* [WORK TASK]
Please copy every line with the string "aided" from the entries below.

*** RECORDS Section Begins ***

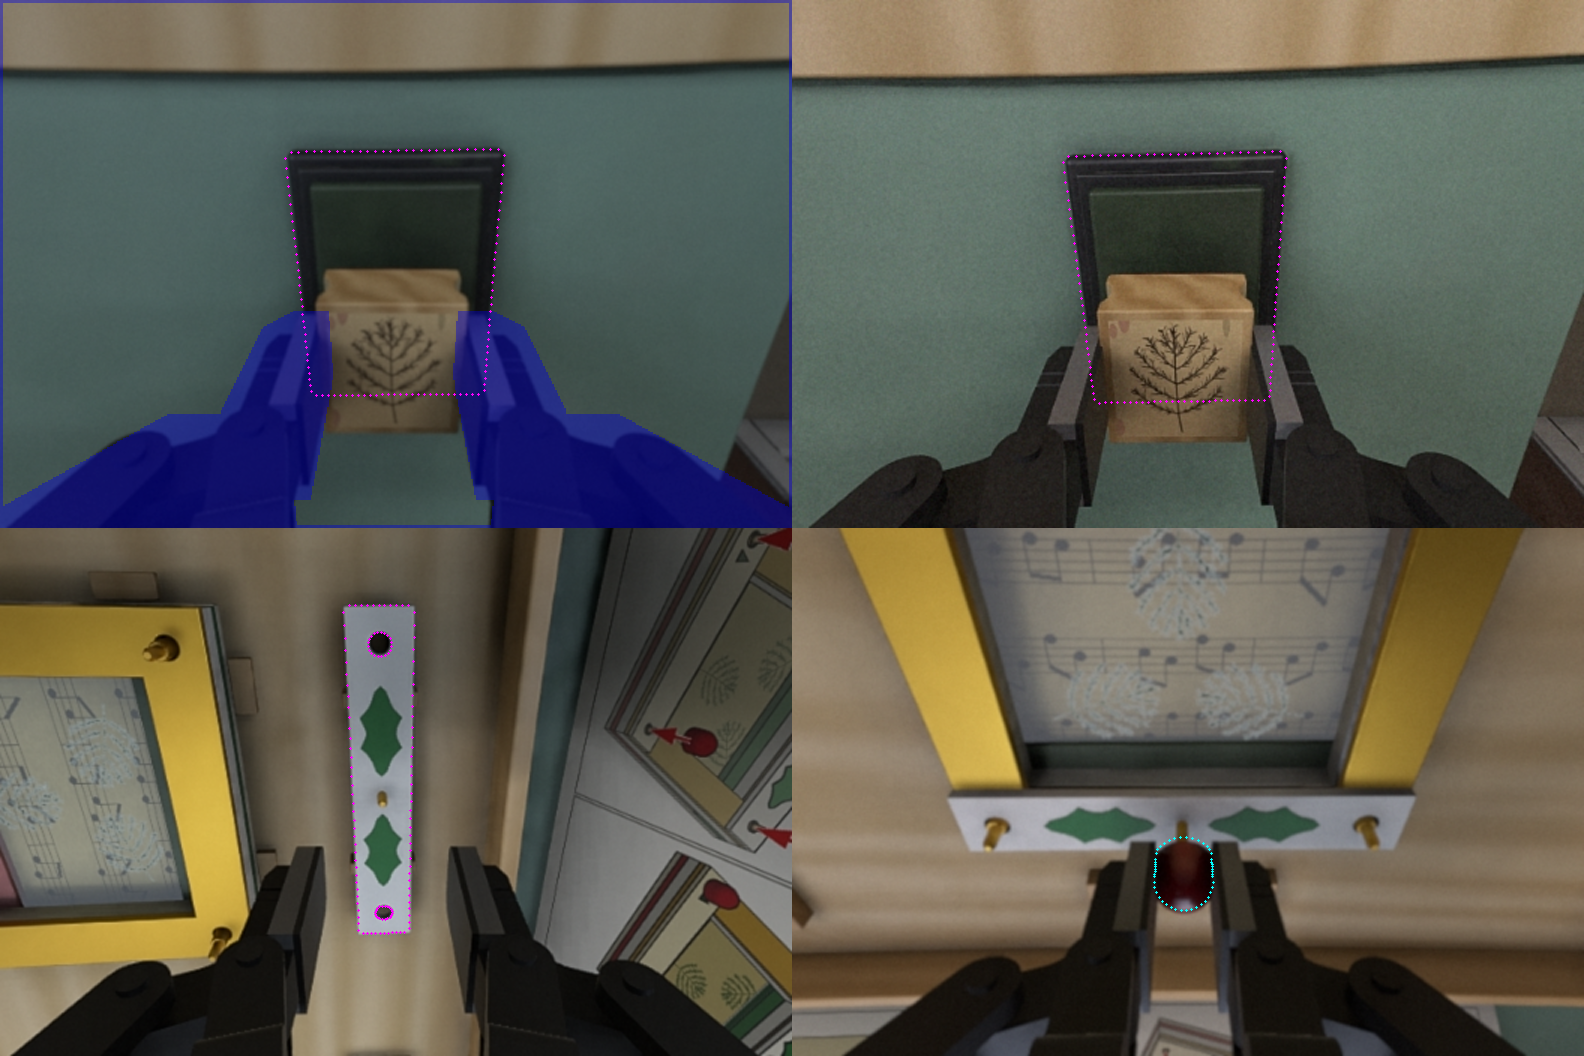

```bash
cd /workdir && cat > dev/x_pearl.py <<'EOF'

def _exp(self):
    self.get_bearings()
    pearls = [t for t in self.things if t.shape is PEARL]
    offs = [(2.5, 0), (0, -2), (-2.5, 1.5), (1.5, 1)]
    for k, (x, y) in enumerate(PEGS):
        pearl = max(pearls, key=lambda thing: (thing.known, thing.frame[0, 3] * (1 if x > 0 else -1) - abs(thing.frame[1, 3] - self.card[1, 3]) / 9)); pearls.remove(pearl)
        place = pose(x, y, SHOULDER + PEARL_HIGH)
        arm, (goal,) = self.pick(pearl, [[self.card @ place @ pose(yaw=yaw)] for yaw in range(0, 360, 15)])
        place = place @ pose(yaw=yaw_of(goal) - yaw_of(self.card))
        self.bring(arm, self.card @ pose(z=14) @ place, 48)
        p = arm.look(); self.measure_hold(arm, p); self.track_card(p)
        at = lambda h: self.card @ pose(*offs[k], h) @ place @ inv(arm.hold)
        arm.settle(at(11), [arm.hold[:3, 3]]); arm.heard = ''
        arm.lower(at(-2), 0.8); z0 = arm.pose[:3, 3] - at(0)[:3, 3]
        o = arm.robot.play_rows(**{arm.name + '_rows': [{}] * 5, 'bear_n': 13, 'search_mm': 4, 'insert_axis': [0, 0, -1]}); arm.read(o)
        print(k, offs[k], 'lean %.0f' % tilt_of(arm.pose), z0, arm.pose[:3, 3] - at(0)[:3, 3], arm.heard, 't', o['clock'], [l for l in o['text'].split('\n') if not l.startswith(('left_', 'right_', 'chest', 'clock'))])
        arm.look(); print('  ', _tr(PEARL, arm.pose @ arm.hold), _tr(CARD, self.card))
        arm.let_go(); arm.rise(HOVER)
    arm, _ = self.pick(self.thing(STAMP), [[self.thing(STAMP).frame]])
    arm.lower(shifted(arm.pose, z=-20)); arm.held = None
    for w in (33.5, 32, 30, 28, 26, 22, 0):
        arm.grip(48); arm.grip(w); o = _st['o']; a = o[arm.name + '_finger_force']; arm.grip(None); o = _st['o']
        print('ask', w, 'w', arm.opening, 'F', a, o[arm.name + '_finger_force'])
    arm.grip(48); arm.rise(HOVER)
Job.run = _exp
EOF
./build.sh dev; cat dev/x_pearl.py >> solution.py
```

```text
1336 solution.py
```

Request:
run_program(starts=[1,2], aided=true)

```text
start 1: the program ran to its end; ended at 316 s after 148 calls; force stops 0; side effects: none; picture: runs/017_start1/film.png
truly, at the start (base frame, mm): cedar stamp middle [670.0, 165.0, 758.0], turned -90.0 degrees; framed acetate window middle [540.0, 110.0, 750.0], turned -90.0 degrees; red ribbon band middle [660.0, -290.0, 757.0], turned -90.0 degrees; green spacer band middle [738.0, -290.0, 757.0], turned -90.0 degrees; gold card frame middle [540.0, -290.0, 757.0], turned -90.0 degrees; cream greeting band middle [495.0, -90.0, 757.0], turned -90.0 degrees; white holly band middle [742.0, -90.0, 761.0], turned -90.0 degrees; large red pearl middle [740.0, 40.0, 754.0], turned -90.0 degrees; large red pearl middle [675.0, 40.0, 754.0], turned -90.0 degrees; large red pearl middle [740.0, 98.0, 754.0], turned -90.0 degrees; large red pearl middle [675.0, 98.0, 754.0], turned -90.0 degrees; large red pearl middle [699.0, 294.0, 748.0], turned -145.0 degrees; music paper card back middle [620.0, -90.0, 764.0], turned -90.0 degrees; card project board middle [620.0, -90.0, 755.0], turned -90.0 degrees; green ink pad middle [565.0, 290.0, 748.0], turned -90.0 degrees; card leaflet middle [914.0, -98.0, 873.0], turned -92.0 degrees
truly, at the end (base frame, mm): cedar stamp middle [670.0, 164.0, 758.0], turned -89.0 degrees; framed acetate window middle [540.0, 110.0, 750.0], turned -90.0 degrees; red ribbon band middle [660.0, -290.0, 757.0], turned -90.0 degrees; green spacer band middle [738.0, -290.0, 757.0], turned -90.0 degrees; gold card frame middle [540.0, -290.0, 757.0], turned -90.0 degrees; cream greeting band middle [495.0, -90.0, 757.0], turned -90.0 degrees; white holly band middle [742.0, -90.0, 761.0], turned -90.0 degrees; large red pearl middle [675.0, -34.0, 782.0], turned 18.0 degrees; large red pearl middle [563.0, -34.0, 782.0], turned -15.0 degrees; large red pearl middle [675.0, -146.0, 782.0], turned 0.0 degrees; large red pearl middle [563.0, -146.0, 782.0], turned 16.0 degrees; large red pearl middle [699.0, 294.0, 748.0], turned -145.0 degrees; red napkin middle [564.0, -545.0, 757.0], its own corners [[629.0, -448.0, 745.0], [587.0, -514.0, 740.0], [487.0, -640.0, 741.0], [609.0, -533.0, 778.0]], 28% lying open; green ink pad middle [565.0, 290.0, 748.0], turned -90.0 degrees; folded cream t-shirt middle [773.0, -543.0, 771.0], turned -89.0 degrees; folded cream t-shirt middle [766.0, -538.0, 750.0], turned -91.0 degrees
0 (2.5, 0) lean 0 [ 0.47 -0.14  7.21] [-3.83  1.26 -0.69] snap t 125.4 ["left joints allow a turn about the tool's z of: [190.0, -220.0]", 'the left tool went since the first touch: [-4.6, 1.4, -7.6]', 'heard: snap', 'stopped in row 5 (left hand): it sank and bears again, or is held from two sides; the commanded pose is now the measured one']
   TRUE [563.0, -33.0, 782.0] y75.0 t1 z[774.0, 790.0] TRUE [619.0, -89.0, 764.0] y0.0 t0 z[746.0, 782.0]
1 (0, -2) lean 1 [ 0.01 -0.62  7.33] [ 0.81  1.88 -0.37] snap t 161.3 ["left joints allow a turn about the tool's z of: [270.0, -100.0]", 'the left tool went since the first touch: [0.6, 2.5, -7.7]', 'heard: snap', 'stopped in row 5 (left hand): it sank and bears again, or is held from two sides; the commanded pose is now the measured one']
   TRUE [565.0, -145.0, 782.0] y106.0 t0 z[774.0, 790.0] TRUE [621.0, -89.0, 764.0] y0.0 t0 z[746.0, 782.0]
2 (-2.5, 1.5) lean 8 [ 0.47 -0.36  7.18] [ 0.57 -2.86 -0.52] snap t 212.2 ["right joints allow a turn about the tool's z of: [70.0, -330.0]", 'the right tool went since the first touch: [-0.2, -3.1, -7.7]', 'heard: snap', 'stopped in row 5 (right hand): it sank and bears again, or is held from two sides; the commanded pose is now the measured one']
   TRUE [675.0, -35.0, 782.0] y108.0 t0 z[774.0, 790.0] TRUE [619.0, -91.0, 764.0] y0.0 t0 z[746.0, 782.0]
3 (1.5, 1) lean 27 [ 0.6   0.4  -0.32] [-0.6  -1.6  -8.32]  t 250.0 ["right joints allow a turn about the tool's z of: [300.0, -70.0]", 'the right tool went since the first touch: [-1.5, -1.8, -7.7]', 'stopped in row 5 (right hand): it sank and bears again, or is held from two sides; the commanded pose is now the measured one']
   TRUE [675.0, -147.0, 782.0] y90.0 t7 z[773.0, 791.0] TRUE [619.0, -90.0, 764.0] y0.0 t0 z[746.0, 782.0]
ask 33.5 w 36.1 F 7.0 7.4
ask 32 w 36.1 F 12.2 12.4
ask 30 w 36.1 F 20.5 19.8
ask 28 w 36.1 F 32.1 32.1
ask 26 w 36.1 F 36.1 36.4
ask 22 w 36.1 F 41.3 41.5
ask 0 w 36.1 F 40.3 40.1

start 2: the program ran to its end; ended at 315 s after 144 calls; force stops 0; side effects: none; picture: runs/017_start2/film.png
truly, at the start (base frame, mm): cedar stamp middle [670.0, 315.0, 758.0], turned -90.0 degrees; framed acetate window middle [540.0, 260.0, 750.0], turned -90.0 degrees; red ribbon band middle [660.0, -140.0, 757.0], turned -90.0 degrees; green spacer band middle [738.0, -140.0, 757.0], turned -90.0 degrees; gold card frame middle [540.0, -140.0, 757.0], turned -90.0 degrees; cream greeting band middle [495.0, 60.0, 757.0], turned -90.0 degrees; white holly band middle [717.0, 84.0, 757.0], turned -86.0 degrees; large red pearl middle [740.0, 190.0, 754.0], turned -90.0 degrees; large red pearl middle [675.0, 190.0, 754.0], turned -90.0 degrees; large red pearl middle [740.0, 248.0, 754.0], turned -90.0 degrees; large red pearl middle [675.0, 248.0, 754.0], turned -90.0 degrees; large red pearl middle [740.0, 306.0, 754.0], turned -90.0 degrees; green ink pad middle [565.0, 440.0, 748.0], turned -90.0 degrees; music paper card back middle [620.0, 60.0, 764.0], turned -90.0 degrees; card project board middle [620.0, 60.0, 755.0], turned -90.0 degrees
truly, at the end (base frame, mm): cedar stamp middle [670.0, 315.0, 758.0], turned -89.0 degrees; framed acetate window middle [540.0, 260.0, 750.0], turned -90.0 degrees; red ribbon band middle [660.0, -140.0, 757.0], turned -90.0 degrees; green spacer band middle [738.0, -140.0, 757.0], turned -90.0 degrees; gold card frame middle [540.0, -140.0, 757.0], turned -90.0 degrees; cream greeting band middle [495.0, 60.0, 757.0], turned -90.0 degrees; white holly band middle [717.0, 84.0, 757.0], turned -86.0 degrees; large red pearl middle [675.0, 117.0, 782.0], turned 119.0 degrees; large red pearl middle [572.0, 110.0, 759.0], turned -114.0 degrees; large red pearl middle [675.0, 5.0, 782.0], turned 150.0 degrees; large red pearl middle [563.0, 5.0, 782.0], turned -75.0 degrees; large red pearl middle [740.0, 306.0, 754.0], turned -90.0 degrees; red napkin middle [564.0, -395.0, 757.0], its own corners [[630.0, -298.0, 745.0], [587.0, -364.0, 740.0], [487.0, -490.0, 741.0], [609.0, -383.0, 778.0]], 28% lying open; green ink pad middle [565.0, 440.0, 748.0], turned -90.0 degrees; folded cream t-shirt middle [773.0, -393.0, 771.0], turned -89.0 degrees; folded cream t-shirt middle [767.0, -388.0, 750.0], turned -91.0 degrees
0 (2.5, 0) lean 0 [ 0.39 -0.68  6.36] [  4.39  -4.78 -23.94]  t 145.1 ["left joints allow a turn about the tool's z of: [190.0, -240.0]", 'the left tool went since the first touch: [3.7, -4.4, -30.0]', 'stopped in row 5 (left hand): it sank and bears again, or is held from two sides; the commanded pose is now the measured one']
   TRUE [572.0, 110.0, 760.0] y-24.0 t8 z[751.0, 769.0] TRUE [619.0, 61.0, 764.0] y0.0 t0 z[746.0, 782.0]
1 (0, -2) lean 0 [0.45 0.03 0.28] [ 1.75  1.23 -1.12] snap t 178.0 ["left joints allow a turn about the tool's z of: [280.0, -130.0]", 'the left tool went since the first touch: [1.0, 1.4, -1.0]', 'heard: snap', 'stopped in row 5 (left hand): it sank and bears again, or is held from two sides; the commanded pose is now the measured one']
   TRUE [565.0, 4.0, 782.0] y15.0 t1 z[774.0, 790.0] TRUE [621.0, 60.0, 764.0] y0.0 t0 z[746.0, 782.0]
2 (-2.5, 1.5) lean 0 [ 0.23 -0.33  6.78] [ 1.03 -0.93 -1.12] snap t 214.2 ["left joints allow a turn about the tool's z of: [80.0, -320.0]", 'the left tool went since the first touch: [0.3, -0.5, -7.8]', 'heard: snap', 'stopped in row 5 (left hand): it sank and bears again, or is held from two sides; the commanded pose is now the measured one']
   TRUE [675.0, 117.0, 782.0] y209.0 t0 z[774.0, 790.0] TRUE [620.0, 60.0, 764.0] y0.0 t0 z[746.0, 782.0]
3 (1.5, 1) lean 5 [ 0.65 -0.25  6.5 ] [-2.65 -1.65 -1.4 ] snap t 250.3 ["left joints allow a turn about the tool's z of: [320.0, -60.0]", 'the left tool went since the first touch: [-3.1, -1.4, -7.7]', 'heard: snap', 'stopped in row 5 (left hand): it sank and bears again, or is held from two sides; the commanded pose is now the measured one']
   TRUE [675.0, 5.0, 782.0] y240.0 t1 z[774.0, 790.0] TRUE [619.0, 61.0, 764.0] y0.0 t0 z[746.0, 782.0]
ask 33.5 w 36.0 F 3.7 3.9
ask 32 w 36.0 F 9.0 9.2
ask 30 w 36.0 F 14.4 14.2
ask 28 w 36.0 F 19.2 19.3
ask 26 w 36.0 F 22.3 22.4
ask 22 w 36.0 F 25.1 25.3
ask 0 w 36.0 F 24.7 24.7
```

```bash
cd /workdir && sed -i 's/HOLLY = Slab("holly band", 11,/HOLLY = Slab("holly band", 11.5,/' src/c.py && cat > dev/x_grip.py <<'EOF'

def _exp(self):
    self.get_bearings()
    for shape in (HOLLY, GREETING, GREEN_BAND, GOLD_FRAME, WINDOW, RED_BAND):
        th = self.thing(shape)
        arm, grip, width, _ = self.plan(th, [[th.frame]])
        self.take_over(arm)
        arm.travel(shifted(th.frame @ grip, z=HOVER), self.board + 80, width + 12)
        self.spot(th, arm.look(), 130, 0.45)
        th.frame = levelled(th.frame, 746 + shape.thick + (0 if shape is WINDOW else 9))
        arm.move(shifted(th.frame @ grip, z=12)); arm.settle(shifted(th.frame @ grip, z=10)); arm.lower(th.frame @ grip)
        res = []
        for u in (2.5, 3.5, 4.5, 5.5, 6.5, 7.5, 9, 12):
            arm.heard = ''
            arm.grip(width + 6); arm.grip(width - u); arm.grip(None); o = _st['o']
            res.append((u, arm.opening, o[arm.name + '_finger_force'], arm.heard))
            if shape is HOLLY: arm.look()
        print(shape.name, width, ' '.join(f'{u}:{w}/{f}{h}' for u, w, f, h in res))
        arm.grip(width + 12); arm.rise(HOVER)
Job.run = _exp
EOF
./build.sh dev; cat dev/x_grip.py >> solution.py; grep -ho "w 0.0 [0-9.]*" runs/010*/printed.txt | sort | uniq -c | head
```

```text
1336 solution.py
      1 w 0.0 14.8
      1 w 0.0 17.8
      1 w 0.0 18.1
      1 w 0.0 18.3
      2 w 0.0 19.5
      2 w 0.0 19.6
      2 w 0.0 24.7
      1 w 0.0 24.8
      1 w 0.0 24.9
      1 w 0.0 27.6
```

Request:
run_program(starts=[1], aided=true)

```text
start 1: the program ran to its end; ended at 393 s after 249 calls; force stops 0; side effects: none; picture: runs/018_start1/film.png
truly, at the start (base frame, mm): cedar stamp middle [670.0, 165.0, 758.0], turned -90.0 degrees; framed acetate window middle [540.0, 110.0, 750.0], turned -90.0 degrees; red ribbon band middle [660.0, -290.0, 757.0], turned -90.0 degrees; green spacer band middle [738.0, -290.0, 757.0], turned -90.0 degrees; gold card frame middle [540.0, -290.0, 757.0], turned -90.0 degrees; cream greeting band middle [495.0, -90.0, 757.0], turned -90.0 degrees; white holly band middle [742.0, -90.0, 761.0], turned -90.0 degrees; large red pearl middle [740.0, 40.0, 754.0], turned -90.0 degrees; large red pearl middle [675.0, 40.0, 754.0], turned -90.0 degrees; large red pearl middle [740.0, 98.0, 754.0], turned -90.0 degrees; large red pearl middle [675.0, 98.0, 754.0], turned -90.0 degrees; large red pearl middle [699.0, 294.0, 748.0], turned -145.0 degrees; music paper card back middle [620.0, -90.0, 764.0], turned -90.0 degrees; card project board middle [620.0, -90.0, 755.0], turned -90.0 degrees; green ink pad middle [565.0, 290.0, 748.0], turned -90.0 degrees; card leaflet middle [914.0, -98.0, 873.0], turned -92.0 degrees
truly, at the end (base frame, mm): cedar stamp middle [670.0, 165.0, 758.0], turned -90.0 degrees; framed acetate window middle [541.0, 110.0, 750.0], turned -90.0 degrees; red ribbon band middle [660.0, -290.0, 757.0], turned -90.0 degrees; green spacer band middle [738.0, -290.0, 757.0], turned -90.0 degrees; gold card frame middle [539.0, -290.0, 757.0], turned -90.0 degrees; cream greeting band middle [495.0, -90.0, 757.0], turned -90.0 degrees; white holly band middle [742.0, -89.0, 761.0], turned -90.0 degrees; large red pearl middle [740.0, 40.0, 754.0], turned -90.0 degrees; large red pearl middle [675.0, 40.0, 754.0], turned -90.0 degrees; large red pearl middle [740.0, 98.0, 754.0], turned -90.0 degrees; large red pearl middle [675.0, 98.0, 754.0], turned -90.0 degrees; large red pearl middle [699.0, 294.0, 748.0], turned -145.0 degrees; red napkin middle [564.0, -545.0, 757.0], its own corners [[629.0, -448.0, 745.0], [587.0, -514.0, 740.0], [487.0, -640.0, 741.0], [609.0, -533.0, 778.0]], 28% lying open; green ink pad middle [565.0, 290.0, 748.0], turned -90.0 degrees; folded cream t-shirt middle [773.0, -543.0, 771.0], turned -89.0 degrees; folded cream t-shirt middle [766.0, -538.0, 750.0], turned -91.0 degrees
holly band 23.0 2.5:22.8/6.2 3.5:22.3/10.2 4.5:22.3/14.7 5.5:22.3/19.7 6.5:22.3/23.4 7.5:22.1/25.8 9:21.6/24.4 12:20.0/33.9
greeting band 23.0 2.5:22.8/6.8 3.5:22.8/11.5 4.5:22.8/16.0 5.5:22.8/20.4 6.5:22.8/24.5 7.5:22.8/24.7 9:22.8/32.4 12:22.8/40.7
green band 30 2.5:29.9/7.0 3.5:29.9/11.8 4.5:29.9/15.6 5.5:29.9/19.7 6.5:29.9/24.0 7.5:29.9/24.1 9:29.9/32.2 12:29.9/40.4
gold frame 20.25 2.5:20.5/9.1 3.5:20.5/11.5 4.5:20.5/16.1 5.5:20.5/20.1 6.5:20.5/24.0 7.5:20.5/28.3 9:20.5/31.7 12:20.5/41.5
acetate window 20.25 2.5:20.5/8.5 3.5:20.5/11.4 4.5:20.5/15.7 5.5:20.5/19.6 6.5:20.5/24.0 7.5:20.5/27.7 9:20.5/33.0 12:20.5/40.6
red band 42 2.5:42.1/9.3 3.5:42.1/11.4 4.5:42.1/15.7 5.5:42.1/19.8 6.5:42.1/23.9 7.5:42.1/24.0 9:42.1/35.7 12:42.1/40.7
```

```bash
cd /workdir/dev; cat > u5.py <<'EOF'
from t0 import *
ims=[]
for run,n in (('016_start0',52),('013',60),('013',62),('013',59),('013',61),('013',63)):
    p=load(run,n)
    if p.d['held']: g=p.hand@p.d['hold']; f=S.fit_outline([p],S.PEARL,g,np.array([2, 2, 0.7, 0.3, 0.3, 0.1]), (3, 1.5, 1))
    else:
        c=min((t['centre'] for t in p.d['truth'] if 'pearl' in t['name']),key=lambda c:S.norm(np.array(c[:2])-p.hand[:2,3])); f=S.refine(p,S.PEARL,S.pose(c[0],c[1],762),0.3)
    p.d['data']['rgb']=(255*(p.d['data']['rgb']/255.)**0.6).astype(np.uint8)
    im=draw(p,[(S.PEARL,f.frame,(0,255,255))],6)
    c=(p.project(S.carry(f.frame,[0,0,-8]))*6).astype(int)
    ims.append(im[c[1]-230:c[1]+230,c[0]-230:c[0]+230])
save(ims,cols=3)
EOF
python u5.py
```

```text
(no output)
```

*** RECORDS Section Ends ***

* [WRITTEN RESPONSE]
run_program(starts=[1,2], aided=true)
run_program(starts=[1], aided=true)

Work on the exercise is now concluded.